Four weeks of minimum-wage negotiations ended on Tuesday with the government deciding on a $2 increase to garment and footwear sector salaries to $194 a month.
The increase, announced in a statement signed by Labor Minister Ith Samheng, is set to come into force on January 1.
It follows four rounds of weekly negotiations between unions, which initially suggested a $22 raise; employers, which wanted to see the minimum wage cut by $4; and the Labor Ministry.
Kaing Monika, deputy secretary-general Garment Manufacturers Association in Cambodia, said the three parties had voted on Tuesday morning to retain a $192 minimum wage, but Prime Minister Hun Sen added a $2 bonus as part of an annual practice.
Monika said employers would be facing rising costs for social security, pension and health care. Employers were preparing to pay for monthly Covid-19 tests, treatments, equipment like masks and thermometers, and booster shots once a year, he said. The total cost increase per worker would be around $4, he said.
“In fact, based on this situation, we think it is difficult to increase, but the $2 raise is at the discretion of the government,” he said.
“We understand that the livelihoods of our workers are difficult. We accept the suffering they face, especially within this period of time. However, we need to think about the ability of the owners to provide. It is difficult for them to meet the workers’ demand because we need to compete [with other markets]. We are not a privileged country to produce clothes.
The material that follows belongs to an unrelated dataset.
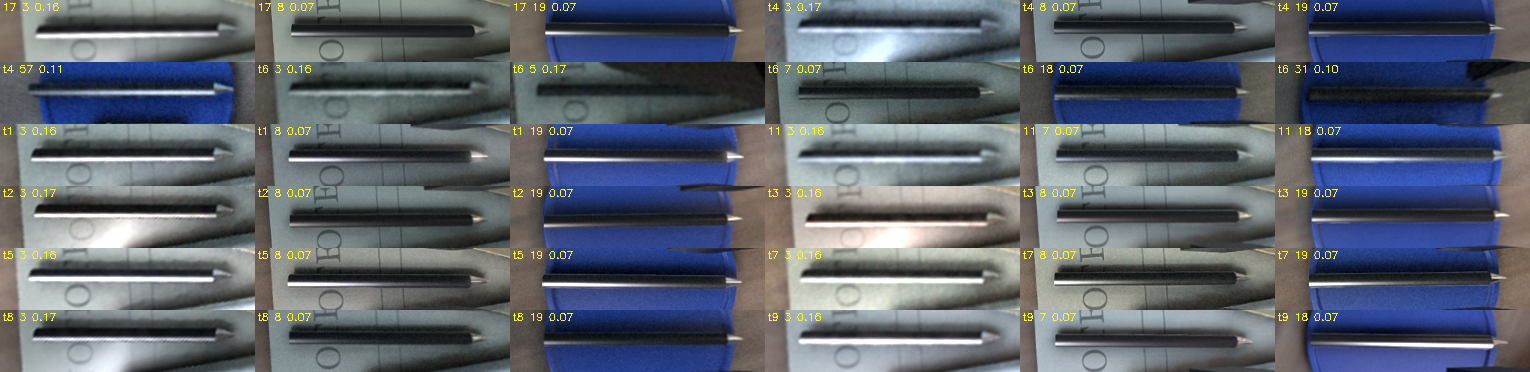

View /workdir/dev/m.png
If the labor cost is too high, we could lose out in the competition,” he said. “We are in the same boat and we have to understand the struggles of each other.”
Keeping the industry viable during a difficult economic period was vital for jobs, he said.
“As we have seen, some workers in some other sectors, especially in service and hospitality, we have seen some lose their jobs. So, for those who still have jobs and regular income, we think this is a good point.”
All workers would need to be tested for Covid-19 after Pchum Ben, he added.
Yang Sophorn, president of the Cambodia Alliance of Trade Unions, said she regretted the wage increase being limited to $2. The vote came down to the employers’ suggestion of $188, government’s $192, and unions’ $204. Only six of 17 unions voted for the unions’ suggestion, with 11 siding with the government, she said.
She said workers had lost public holidays starting this year, and the Commerce Ministry had claimed economic growth of 3.3 percent in eight months this year. Food costs had also risen, she said.
“Both the employers and government accepted that food costs in the market have increased, and workers’ living conditions are facing challenges,” she said. “All parties accepted this, but the wage increase is only $2 between last year and this year. For this point, I felt like it was hard to accept.”
Many workers also faced difficulty with debt, she added.
“I am very regretful because we know that we have economic growth in Cambodia but we still can’t increase wages for workers and we even know how challenging it is for them.”